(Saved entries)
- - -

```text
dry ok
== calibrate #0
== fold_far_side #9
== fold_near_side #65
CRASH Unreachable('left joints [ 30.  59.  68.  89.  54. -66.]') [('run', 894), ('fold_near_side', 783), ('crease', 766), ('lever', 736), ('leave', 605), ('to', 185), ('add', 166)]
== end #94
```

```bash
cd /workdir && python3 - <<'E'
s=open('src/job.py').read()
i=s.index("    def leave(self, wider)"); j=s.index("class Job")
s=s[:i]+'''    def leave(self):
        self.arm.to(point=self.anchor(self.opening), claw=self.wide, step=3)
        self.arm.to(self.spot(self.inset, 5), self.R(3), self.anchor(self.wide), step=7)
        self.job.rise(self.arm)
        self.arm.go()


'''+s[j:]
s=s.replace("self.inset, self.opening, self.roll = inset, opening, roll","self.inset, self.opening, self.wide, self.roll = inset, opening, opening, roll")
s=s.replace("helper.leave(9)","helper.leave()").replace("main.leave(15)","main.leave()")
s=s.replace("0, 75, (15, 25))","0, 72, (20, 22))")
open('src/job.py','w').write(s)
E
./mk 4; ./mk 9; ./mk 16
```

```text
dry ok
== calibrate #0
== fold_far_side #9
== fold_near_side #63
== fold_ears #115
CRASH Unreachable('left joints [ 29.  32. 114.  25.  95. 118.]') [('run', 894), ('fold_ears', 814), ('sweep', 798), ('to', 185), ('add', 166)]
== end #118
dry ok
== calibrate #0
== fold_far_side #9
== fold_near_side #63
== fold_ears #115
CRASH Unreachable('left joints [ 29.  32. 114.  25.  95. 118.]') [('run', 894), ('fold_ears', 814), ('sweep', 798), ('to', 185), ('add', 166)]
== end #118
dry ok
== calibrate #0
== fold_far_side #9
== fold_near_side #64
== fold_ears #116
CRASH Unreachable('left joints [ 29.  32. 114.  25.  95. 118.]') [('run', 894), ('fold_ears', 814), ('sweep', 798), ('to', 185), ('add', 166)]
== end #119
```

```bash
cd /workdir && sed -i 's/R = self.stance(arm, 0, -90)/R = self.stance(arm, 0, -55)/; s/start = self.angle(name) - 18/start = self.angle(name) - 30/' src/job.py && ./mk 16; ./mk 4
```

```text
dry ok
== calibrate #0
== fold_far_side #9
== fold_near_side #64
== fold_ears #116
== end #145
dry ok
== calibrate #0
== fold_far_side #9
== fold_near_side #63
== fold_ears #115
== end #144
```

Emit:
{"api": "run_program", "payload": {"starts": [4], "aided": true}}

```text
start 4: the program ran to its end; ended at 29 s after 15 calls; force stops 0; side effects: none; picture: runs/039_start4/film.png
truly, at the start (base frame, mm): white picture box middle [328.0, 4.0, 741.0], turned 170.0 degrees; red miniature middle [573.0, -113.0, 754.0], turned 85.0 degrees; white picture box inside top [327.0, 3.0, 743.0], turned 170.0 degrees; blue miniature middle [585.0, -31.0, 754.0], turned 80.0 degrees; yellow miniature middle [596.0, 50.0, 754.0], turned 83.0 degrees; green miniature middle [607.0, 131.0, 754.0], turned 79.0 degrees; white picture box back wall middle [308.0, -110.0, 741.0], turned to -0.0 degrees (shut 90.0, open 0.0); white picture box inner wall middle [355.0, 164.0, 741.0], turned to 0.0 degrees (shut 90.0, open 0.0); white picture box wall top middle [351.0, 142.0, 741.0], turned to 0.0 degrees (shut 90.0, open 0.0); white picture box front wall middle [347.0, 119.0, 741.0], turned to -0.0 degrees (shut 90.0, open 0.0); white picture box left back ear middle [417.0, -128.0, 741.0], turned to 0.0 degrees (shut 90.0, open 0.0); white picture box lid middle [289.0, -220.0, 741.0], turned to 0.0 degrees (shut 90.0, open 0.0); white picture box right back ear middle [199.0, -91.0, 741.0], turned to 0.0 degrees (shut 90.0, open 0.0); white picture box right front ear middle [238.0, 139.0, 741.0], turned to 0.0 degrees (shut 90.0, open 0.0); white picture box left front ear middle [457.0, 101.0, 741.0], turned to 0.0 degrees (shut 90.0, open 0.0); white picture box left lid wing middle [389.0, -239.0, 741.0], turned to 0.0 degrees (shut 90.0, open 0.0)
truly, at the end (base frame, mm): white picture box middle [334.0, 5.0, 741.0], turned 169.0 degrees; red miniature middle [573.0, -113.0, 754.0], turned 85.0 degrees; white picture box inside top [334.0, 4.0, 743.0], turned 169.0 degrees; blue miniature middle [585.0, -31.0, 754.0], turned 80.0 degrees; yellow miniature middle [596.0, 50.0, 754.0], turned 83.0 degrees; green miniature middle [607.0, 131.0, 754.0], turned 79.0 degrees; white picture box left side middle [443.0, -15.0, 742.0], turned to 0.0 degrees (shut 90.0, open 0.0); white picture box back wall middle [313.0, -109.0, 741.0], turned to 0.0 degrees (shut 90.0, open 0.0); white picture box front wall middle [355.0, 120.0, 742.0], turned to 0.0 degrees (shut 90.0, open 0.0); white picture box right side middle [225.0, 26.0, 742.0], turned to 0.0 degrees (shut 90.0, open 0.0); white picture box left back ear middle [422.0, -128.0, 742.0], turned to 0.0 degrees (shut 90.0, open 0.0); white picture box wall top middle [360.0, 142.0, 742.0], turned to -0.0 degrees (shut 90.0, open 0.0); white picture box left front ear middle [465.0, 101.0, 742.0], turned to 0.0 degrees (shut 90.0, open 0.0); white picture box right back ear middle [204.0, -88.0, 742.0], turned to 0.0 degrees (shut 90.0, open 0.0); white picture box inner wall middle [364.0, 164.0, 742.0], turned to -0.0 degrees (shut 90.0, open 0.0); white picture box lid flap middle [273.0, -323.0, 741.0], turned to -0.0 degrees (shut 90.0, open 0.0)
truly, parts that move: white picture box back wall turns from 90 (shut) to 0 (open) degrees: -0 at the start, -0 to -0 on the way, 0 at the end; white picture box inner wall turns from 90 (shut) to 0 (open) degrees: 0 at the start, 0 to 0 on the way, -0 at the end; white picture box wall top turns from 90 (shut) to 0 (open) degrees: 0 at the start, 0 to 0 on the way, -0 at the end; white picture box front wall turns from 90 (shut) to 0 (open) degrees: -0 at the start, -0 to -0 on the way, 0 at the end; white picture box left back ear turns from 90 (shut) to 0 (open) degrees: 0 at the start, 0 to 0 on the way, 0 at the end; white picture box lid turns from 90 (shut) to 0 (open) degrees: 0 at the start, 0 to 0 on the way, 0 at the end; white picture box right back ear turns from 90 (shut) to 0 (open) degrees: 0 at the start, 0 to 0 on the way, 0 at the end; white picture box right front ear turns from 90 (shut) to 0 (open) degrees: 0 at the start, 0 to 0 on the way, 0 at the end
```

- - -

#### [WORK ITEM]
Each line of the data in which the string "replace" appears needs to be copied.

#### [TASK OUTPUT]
s=s.replace("self.inset, self.opening, self.roll = inset, opening, roll","self.inset, self.opening, self.wide, self.roll = inset, opening, opening, roll")
s=s.replace("helper.leave(9)","helper.leave()").replace("main.leave(15)","main.leave()")
s=s.replace("0, 75, (15, 25))","0, 72, (20, 22))")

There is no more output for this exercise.